Clara A. Swain, M.D.
The Project Gutenberg eBook, Clara A. Swain, M.D., by Mrs. Robert Hoskins
The frail little mother of a frail little daughter did not live long enough to see the fullest answer to her prayer that her youngest born might grow up to be a good and useful woman, for she passed away before her daughter began her medical career, but the prayer was not forgotten by Him who ever hears the cry of those who call upon Him in faith.
Clara was the youngest of the ten children of John and Clarissa Seavey Swain. She was born in Elmira, N.Y., but when she was two years old her parents returned to their old home in Castile and here she spent her early life.

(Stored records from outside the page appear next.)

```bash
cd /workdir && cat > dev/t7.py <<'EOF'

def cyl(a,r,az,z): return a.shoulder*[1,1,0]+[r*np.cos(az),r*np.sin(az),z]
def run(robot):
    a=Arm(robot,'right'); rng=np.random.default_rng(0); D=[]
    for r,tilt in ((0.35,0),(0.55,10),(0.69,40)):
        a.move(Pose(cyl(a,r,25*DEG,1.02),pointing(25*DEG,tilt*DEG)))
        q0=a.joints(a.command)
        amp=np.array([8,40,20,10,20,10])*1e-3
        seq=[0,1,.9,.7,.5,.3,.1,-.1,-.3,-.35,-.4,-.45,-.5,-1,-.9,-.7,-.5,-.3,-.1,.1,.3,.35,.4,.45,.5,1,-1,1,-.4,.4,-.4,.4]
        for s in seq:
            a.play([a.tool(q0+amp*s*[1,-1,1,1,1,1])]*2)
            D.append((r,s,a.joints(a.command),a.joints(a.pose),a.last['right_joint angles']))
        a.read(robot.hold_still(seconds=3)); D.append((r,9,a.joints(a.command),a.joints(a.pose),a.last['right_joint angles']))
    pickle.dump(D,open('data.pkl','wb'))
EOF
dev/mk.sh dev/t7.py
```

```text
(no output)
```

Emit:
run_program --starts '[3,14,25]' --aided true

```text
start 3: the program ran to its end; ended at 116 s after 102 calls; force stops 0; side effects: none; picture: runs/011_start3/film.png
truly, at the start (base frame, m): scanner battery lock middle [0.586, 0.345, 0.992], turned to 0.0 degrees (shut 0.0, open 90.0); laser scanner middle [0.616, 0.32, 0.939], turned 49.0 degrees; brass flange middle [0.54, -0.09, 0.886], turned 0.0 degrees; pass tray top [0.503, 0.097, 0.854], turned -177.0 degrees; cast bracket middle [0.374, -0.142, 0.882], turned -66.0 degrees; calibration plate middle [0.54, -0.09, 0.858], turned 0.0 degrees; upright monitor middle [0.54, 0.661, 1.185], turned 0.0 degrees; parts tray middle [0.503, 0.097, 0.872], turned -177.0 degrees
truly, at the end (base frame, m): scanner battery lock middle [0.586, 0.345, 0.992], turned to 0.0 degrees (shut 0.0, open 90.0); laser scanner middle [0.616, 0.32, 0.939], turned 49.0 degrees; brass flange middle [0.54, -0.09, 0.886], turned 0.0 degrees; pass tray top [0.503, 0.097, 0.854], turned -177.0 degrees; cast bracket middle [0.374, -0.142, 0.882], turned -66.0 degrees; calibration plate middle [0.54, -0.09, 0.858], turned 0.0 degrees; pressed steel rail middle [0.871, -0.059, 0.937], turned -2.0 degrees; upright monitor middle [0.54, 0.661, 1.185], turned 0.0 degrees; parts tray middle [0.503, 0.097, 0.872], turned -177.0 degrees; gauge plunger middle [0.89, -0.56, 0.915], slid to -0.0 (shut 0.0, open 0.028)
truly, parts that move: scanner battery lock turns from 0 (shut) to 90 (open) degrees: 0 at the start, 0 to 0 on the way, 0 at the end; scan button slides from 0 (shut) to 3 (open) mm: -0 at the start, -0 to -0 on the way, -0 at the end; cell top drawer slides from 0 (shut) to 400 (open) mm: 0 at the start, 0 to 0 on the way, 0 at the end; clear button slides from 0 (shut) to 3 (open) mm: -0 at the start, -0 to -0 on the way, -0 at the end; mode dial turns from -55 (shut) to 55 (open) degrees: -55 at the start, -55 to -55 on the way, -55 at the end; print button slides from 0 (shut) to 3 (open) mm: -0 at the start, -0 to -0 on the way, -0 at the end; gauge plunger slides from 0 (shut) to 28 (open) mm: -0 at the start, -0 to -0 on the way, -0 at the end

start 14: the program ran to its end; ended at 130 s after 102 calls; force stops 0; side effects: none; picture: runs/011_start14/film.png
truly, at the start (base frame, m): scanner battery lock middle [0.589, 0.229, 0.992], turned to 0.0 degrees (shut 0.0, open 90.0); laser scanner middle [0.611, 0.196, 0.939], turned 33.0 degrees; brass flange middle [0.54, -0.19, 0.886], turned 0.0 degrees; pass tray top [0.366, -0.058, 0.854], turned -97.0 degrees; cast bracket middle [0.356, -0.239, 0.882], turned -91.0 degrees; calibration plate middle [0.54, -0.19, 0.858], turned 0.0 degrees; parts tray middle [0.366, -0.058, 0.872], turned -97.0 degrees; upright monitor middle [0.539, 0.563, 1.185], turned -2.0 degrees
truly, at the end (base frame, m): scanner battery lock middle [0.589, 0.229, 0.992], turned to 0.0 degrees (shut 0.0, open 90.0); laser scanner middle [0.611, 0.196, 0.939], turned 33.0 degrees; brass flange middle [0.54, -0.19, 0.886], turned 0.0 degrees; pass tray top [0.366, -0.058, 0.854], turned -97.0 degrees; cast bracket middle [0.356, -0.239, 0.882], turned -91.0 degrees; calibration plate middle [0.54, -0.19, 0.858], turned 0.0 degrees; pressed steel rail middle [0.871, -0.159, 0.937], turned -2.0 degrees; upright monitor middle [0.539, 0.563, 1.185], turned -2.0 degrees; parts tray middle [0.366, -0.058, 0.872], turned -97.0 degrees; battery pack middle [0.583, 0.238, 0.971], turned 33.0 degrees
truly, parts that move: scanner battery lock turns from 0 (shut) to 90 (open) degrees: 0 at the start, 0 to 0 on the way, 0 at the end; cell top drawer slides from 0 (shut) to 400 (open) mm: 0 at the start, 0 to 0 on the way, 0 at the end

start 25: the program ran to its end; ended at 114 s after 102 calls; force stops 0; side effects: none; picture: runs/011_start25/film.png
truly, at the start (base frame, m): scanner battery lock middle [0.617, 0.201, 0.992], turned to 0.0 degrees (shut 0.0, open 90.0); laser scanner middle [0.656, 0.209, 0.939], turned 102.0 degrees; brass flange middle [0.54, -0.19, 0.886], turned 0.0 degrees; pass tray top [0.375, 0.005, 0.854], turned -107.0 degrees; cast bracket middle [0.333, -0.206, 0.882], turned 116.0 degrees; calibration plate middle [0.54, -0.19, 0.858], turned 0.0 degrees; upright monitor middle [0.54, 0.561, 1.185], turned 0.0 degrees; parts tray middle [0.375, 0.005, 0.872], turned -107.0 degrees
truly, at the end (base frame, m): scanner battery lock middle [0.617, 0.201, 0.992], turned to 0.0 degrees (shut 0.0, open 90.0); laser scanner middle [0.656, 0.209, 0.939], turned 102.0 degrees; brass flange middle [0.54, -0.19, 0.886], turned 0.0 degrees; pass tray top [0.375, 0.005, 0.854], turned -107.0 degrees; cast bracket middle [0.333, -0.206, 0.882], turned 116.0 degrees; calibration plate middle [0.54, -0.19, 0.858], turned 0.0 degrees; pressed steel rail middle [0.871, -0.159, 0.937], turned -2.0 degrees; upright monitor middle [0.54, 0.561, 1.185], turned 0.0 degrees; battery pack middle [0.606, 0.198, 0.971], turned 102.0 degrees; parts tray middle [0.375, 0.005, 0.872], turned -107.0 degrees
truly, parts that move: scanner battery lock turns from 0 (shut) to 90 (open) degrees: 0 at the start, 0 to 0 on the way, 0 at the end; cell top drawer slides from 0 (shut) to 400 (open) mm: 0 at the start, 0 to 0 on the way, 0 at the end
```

She was not a strong child, and being the youngest of a large family naturally received much attention, which in after years she concluded was not good for her. She once described herself as a puny little thing who wanted everything she saw and thought she ought to have it. I had a will of my own, she said, and my mother found it necessary to be very firm with me at times. Once I was very rude to her when she did not give me what I wanted, and I shall never forget how grieved she was, how lovingly she explained to me the necessity for controlling myself if I would be loved by those around me. She was six years old when this naughtiness occurred. I promised my mother then, she said, that I would be a good girl, and that I would ask God not to let me be naughty again.
She and her sister Hattie, not quite two years her elder, loved out of doors a great deal. They were very fond of flowers and animals, and, hand in hand, would wander up and down the street to stop and admire the flowers in the neighboring gardens, always mindful of their mother's injunction never to take a flower without permission. Happy indeed were they when they could bring home a handful of wild flowers to their mother. God's flowers they called them, because they did not grow in anyone's garden.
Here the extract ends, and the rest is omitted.